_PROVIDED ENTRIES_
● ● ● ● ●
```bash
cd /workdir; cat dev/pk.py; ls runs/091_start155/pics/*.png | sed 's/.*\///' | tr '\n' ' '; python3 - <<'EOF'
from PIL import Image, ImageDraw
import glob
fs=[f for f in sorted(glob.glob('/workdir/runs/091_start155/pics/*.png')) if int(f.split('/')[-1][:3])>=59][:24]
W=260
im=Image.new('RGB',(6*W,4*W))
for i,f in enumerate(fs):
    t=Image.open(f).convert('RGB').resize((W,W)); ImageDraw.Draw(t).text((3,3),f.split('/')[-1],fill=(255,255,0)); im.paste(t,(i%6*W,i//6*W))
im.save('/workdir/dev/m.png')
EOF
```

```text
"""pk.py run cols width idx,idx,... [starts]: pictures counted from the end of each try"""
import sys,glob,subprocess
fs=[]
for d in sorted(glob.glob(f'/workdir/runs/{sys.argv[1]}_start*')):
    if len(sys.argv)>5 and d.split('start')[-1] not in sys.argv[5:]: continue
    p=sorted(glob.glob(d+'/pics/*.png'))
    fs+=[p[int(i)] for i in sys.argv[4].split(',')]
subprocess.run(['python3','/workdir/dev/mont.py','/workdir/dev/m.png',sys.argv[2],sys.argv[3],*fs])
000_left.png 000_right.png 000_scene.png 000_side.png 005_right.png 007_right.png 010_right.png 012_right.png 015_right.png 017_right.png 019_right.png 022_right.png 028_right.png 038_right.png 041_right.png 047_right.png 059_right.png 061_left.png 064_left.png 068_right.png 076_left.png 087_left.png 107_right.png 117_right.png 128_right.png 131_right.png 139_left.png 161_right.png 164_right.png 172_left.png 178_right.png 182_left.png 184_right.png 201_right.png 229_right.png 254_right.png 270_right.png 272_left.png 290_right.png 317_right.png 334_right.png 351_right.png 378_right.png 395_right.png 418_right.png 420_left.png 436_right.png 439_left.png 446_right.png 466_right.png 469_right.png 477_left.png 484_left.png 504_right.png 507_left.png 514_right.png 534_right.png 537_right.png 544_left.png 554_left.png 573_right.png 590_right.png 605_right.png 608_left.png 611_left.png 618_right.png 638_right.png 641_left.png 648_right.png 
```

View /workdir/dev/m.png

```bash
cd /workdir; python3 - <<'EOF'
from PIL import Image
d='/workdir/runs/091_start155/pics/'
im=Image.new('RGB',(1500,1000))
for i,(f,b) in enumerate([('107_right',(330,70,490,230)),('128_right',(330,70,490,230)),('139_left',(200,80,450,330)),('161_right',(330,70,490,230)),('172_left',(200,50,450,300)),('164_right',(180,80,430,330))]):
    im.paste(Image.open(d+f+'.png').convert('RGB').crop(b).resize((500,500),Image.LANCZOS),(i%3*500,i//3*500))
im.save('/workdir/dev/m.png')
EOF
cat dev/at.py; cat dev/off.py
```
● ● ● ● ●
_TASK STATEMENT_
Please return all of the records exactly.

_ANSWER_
```bash
cd /workdir; cat dev/pk.py; ls runs/091_start155/pics/*.png | sed 's/.*\///' | tr '\n' ' '; python3 - <<'EOF'
from PIL import Image, ImageDraw
import glob
fs=[f for f in sorted(glob.glob('/workdir/runs/091_start155/pics/*.png')) if int(f.split('/')[-1][:3])>=59][:24]
W=260
im=Image.new('RGB',(6*W,4*W))
for i,f in enumerate(fs):
    t=Image.open(f).convert('RGB').resize((W,W)); ImageDraw.Draw(t).text((3,3),f.split('/')[-1],fill=(255,255,0)); im.paste(t,(i%6*W,i//6*W))
im.save('/workdir/dev/m.png')
EOF
```

```text
"""pk.py run cols width idx,idx,... [starts]: pictures counted from the end of each try"""
import sys,glob,subprocess
fs=[]
for d in sorted(glob.glob(f'/workdir/runs/{sys.argv[1]}_start*')):
    if len(sys.argv)>5 and d.split('start')[-1] not in sys.argv[5:]: continue
    p=sorted(glob.glob(d+'/pics/*.png'))
    fs+=[p[int(i)] for i in sys.argv[4].split(',')]
subprocess.run(['python3','/workdir/dev/mont.py','/workdir/dev/m.png',sys.argv[2],sys.argv[3],*fs])
000_left.png 000_right.png 000_scene.png 000_side.png 005_right.png 007_right.png 010_right.png 012_right.png 015_right.png 017_right.png 019_right.png 022_right.png 028_right.png 038_right.png 041_right.png 047_right.png 059_right.png 061_left.png 064_left.png 068_right.png 076_left.png 087_left.png 107_right.png 117_right.png 128_right.png 131_right.png 139_left.png 161_right.png 164_right.png 172_left.png 178_right.png 182_left.png 184_right.png 201_right.png 229_right.png 254_right.png 270_right.png 272_left.png 290_right.png 317_right.png 334_right.png 351_right.png 378_right.png 395_right.png 418_right.png 420_left.png 436_right.png 439_left.png 446_right.png 466_right.png 469_right.png 477_left.png 484_left.png 504_right.png 507_left.png 514_right.png 534_right.png 537_right.png 544_left.png 554_left.png 573_right.png 590_right.png 605_right.png 608_left.png 611_left.png 618_right.png 638_right.png 641_left.png 648_right.png 
```

View /workdir/dev/m.png

```bash
cd /workdir; python3 - <<'EOF'
from PIL import Image
d='/workdir/runs/091_start155/pics/'
im=Image.new('RGB',(1500,1000))
for i,(f,b) in enumerate([('107_right',(330,70,490,230)),('128_right',(330,70,490,230)),('139_left',(200,80,450,330)),('161_right',(330,70,490,230)),('172_left',(200,50,450,300)),('164_right',(180,80,430,330))]):
    im.paste(Image.open(d+f+'.png').convert('RGB').crop(b).resize((500,500),Image.LANCZOS),(i%3*500,i//3*500))
im.save('/workdir/dev/m.png')
EOF
cat dev/at.py; cat dev/off.py
```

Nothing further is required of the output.